I have just finished a fundraising project myself for an independent journalism website I run in my spare time called Newspryng. I received over £2,000 in pledges for the website but fell short of the target. Failing to reach the target has not left me disheartened though and the experience itself has opened up a world of possibilities.

For anyone considering running a crowdfunding project I would advise go ahead and do it. You have literally nothing to lose. I was running the crowdfunding drive in my free time outside of a full-time journalism job and it was hard going, but ultimately a very rewarding experience. 

Crowdfunding is like any other form of fundraising, you can’t expect to sit back and watch the money come rolling in.

I learned some important lessons that I hope will inform anyone else considering a crowdfunding project. First off, make sure you lay the groundwork. I would recommend getting people you are confident will contribute lined up to donate as soon as the project starts to create some immediate momentum. We started ours from a standing start, which made the going all the tougher.

Also, don’t let yourself be fooled by the hype surrounding crowdfunding. A friend who works in fundraising for a national opera company gave me some invaluable advice. She told me that crowdfunding is like any other form of fundraising. You can’t expect to sit back and watch the money come rolling in. You need to ask people directly for money and not be embarrassed when doing so. 

This was true to my own experiences. Contacting people who showed an interest in the idea and asking them for money helped convert that interest into donations.

Finally, like any business pitch you need to have a simple proposition. As the potato salad guy points out, you need to tell your story as simply and succinctly as possible to create a compelling proposition that immediately grabs people.

The idea behind my website is to create a new funding model for journalism based on donations from the audience. While the concept has received media coverage in the UK, Russia, France, Germany and the US, the idea was very much pitched to people working in the journalism profession. 

If I were to go back in time and start the crowdfunding project again I would ensure the pitch was aimed more towards the benefits Newspryng would bring to the audience. There’s a project called Let’s Own the News in the UK that has gathered a lot of momentum by attacking Rupert Murdoch’s influence on the media landscape. This is a compelling idea that cuts to the quick and immediately grabs the attention of the public, which is vital to crowdfunding.

So my conclusions are that even if you are onto a winning idea you need to think long and hard about how it is best to communicate it on a crowdfunding platform before you set it live.

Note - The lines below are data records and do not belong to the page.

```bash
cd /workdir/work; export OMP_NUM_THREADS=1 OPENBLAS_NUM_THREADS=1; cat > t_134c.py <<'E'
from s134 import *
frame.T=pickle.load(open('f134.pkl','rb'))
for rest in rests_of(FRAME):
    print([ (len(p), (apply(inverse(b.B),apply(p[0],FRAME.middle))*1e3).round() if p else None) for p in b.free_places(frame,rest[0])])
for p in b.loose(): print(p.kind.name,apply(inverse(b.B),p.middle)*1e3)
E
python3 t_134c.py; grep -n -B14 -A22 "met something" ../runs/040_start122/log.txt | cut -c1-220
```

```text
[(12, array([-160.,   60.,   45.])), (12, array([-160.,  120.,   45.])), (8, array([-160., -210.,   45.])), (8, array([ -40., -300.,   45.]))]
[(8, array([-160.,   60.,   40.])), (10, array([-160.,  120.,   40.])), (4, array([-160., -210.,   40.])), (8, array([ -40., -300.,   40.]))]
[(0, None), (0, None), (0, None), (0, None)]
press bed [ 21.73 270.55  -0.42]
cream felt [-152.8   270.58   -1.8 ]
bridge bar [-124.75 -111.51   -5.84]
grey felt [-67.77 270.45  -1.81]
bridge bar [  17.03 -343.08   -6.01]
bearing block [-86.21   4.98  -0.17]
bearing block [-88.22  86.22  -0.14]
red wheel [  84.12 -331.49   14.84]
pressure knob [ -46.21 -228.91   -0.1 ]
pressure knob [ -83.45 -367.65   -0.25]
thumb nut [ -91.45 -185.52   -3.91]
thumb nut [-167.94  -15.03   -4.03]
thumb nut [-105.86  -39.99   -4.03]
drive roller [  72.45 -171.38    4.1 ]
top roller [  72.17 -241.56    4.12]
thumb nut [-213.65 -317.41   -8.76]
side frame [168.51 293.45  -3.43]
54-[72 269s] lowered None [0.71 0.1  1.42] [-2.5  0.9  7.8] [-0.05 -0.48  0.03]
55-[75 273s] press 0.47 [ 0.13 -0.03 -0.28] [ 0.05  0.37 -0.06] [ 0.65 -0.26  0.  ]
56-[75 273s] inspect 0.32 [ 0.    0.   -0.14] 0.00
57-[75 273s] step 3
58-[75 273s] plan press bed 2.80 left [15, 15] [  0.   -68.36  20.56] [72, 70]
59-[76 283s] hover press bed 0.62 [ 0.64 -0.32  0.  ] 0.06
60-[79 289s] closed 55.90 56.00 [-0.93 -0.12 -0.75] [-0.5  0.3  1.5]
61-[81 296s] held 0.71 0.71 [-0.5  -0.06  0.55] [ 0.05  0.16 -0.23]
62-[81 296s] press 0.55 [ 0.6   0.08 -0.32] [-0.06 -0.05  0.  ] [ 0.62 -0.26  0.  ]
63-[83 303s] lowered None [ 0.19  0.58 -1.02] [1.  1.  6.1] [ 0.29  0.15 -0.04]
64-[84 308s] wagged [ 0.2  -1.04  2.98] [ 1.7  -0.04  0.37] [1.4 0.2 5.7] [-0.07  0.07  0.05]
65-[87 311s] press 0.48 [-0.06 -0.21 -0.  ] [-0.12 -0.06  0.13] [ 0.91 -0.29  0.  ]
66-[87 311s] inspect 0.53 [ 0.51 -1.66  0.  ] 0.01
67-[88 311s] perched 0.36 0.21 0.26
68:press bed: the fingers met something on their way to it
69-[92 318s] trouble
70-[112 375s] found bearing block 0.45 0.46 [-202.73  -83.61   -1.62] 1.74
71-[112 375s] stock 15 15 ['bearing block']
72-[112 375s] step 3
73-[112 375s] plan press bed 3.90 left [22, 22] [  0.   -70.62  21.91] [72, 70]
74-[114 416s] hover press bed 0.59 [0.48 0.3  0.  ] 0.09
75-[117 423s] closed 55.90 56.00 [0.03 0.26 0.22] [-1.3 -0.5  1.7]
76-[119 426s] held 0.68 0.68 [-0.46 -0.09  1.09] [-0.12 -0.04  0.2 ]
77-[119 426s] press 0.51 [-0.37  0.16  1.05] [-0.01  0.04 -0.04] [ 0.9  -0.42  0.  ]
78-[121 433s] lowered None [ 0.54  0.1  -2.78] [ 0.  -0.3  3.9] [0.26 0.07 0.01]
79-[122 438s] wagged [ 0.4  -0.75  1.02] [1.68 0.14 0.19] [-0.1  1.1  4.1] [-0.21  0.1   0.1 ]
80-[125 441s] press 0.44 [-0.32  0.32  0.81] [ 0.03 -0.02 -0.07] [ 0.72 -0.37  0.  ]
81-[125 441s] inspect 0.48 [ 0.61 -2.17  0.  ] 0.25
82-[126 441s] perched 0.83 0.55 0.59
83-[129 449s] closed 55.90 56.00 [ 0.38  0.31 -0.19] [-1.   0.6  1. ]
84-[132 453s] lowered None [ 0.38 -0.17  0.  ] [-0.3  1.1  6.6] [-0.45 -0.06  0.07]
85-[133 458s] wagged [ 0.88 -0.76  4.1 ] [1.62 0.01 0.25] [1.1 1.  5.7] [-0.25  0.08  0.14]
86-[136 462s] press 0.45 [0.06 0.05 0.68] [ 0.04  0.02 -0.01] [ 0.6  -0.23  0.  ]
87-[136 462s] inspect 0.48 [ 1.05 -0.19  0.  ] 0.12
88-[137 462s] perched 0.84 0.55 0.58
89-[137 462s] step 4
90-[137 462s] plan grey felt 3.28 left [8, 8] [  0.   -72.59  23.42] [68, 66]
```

The crowdfunding project has helped me create solid foundations in which to take the idea further. The project created international news coverage that can be built on and used in pitches for more traditional forms of funding. 

There are plenty of charitable foundations out there who can be approached for funding. Although many do not accept unsolicited funding applications I have found they are happy to advise if your business fits within their guidelines.

Many foundations do not publish contact information on their websites, but you can get round this by finding a name and contact details of the relevant foundation on the Charity Commission’s website. Even if your business does not fit within their guidelines a quick bit of research will tell you who the individual trustees are and provide another potential avenue for funding.

In addition to charities and crowdfunding, there is also the tried and tested venture capital option. If you research similar start-ups to your own, I’ve found it is easy to find what investment firms have backed them and identify who would be interested in your business.

Throughout the course of my Indiegogo crowdfunding campaign I noticed a few angel investors began following my website’s Twitter account. This never would have happened without the crowdfunding campaign. So for those of you undecided on whether to turn to crowdfunding, I would say take the plunge.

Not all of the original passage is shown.